En el Atlético repiten el mismo mantra desde hace semanas: no hay necesidad de vender. No hay urgencias financieras, no hay presión externa y no hay voluntad deportiva de desprenderse de uno de sus jugadores más valiosos.

El Barcelona insiste. Admira al futbolista, prepara números, hace cuentas, ajusta su plan de futuro alrededor de él. El Atlético, en cambio, ni se inmuta. Dos velocidades opuestas en el mismo mercado.

Cerezo marca territorio

Enrique Cerezo ha vuelto a salir a escena para enfriar el ambiente y dejar clara la postura del club. No se esconde, no rebaja el tono, no deja espacio a dobles lecturas.
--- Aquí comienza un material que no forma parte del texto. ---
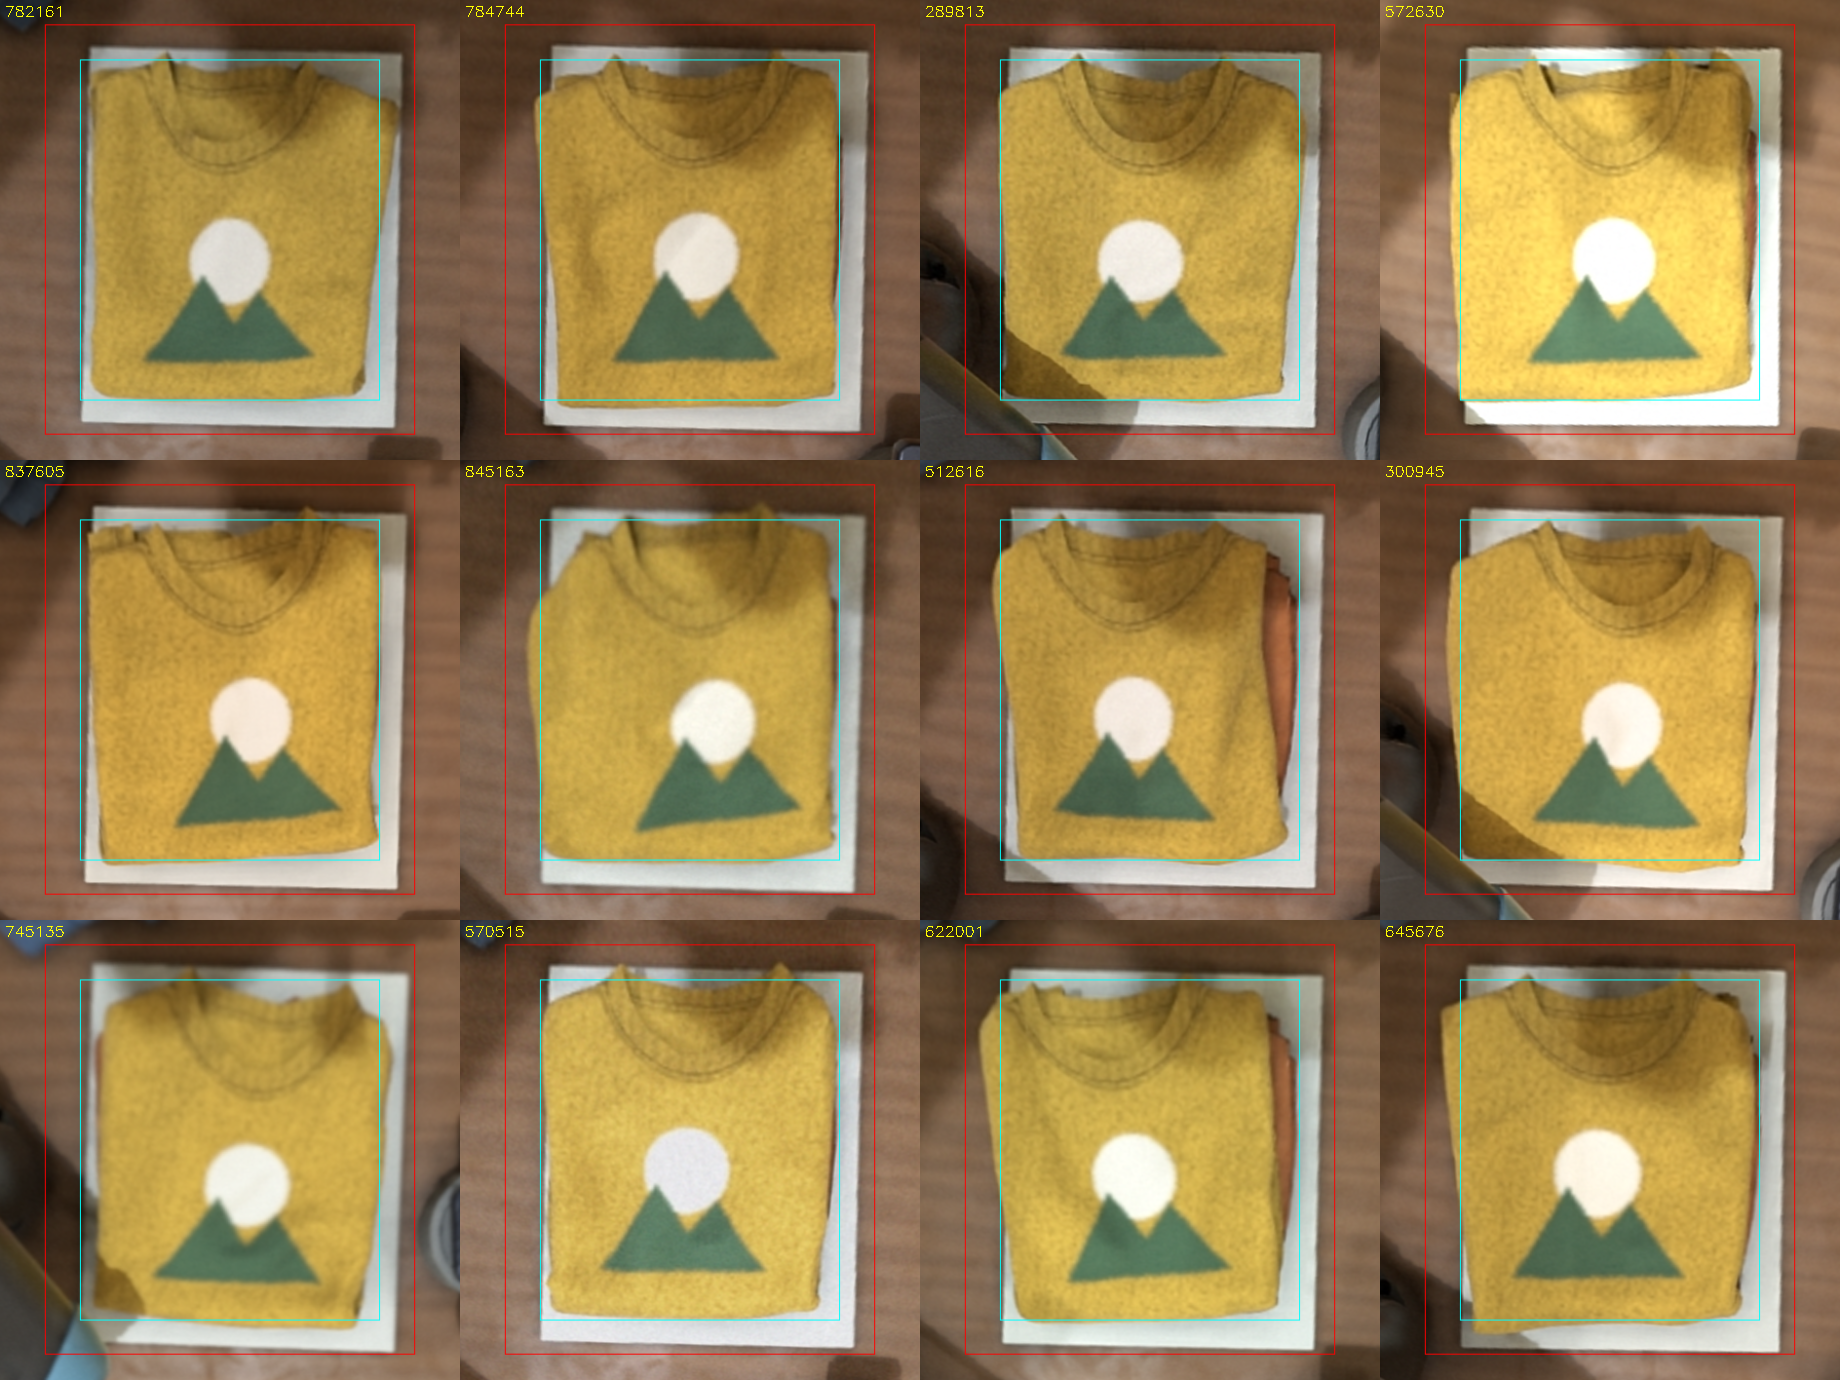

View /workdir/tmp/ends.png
“Julián es jugador del Atlético de Madrid. Quien lo quiera, que venga y mire el contrato (la cláusula de rescisión), y si está interesado, lo firmará; si no, no”, lanzó el presidente rojiblanco, en declaraciones recogidas por El Desmarque.

Una frase corta, directa, casi un desafío. El mensaje de fondo es evidente: aquí no habrá negociación a la baja ni puerta entreabierta. Solo hay una vía, la cláusula.

Cerezo fue más allá, subrayando el hartazgo por el ruido constante alrededor del delantero: “Parece que este es el culebrón del verano; todos sabéis perfectamente cómo está la situación. Julián es jugador del Atlético de Madrid y creo que seguirá siendo jugador del Atlético de Madrid”.

No hay promesas, pero sí convicción. Y, sobre todo, una posición firme.

Un pulso de largo recorrido

El Barça prepara un récord, el Atlético esgrime una cláusula disuasoria y el nombre de Julián Álvarez se ha convertido en la banda sonora del verano en España. De un lado, la necesidad azulgrana de encontrar el próximo gran ‘9’. Del otro, la determinación rojiblanca de no desarmar el proyecto de Simeone.

La oferta puede romper moldes. La cláusula, directamente, rompe cualquier intento de negociación. Entre esos dos extremos, la gran incógnita: ¿hasta dónde está dispuesto a llegar el Barcelona para arrancar a su objetivo del Metropolitano?